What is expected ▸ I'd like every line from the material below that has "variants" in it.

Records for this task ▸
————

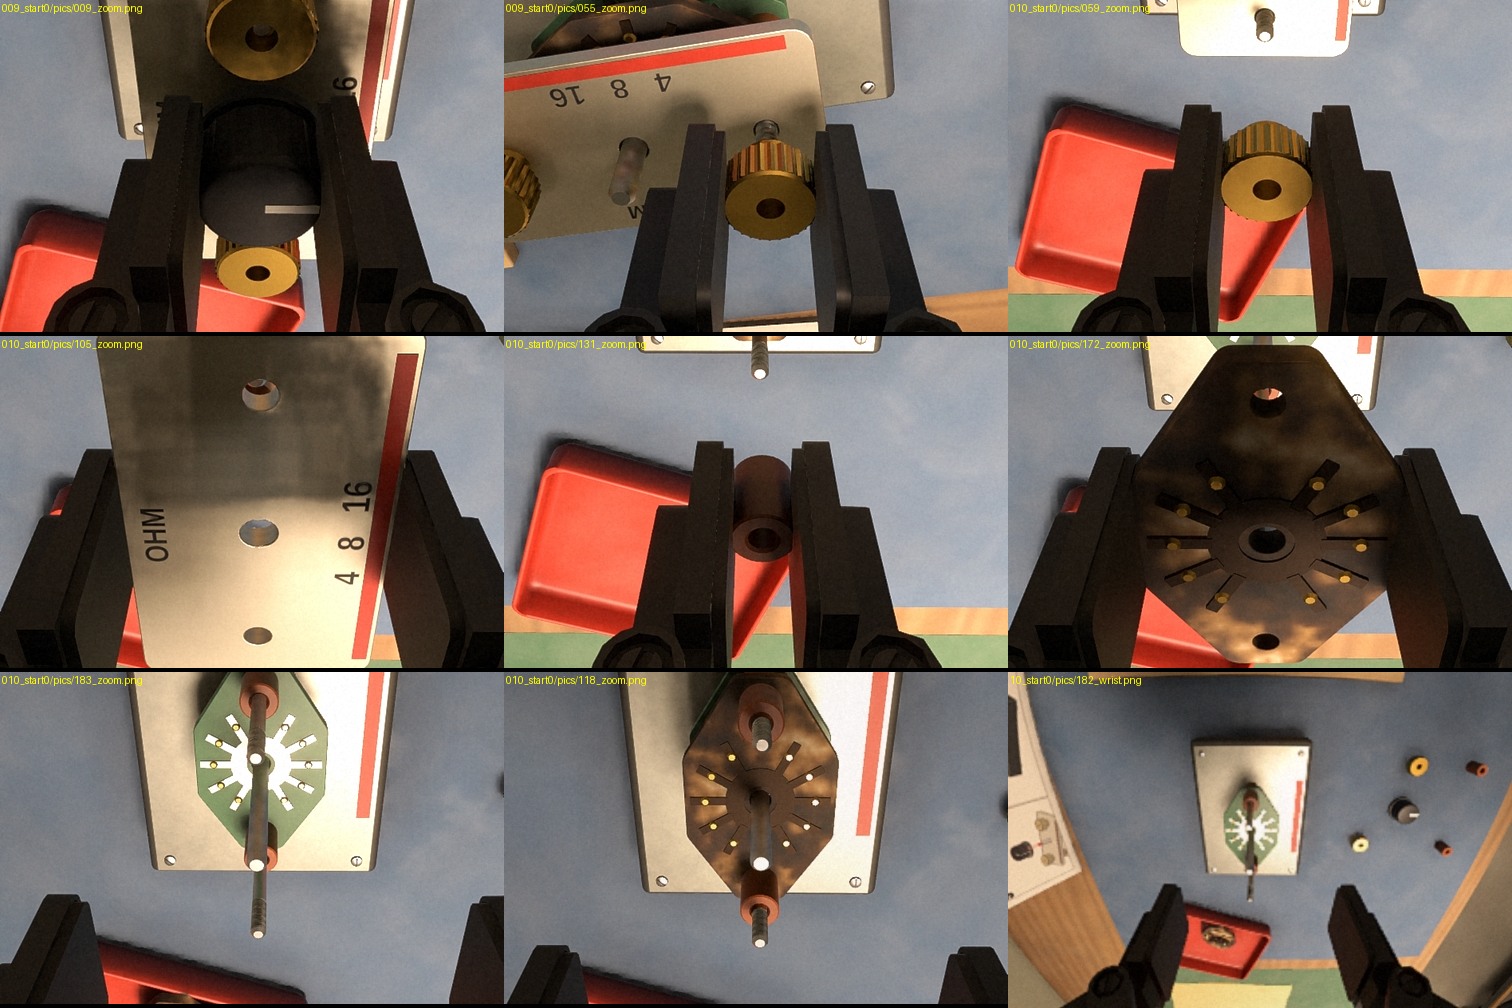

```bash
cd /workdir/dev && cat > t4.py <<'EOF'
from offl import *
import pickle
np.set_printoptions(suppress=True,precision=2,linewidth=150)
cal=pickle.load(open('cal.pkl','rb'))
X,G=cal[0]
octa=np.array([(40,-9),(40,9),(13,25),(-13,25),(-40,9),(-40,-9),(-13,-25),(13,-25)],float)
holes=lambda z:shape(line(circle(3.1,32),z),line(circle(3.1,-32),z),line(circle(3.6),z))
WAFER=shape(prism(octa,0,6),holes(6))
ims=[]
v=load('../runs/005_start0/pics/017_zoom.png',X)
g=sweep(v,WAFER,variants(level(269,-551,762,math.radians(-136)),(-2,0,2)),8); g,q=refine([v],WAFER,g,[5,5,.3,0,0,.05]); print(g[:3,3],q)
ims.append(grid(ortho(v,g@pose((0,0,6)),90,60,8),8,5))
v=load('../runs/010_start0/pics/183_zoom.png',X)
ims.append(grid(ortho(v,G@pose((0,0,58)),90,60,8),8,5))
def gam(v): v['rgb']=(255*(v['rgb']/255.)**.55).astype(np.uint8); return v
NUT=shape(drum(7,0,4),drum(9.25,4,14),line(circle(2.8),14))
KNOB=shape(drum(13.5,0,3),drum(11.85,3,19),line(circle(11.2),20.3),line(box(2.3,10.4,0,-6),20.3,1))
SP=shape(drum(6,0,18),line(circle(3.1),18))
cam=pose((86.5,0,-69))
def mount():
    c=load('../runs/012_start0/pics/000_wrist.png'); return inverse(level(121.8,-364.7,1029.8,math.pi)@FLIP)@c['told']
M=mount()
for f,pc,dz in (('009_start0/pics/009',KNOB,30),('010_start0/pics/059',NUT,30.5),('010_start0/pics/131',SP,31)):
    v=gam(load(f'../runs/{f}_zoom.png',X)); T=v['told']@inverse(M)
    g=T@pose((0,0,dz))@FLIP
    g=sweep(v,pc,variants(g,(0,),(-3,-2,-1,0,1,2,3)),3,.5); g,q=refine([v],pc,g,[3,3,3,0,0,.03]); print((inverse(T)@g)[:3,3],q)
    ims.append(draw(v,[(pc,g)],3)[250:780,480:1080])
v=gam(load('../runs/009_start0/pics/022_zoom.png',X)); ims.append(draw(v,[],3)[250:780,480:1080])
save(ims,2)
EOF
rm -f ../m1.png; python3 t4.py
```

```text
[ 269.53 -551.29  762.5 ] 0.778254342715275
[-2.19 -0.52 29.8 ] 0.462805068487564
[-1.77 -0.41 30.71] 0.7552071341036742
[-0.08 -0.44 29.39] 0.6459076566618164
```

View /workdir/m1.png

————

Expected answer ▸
g=sweep(v,WAFER,variants(level(269,-551,762,math.radians(-136)),(-2,0,2)),8); g,q=refine([v],WAFER,g,[5,5,.3,0,0,.05]); print(g[:3,3],q)
    g=sweep(v,pc,variants(g,(0,),(-3,-2,-1,0,1,2,3)),3,.5); g,q=refine([v],pc,g,[3,3,3,0,0,.03]); print((inverse(T)@g)[:3,3],q)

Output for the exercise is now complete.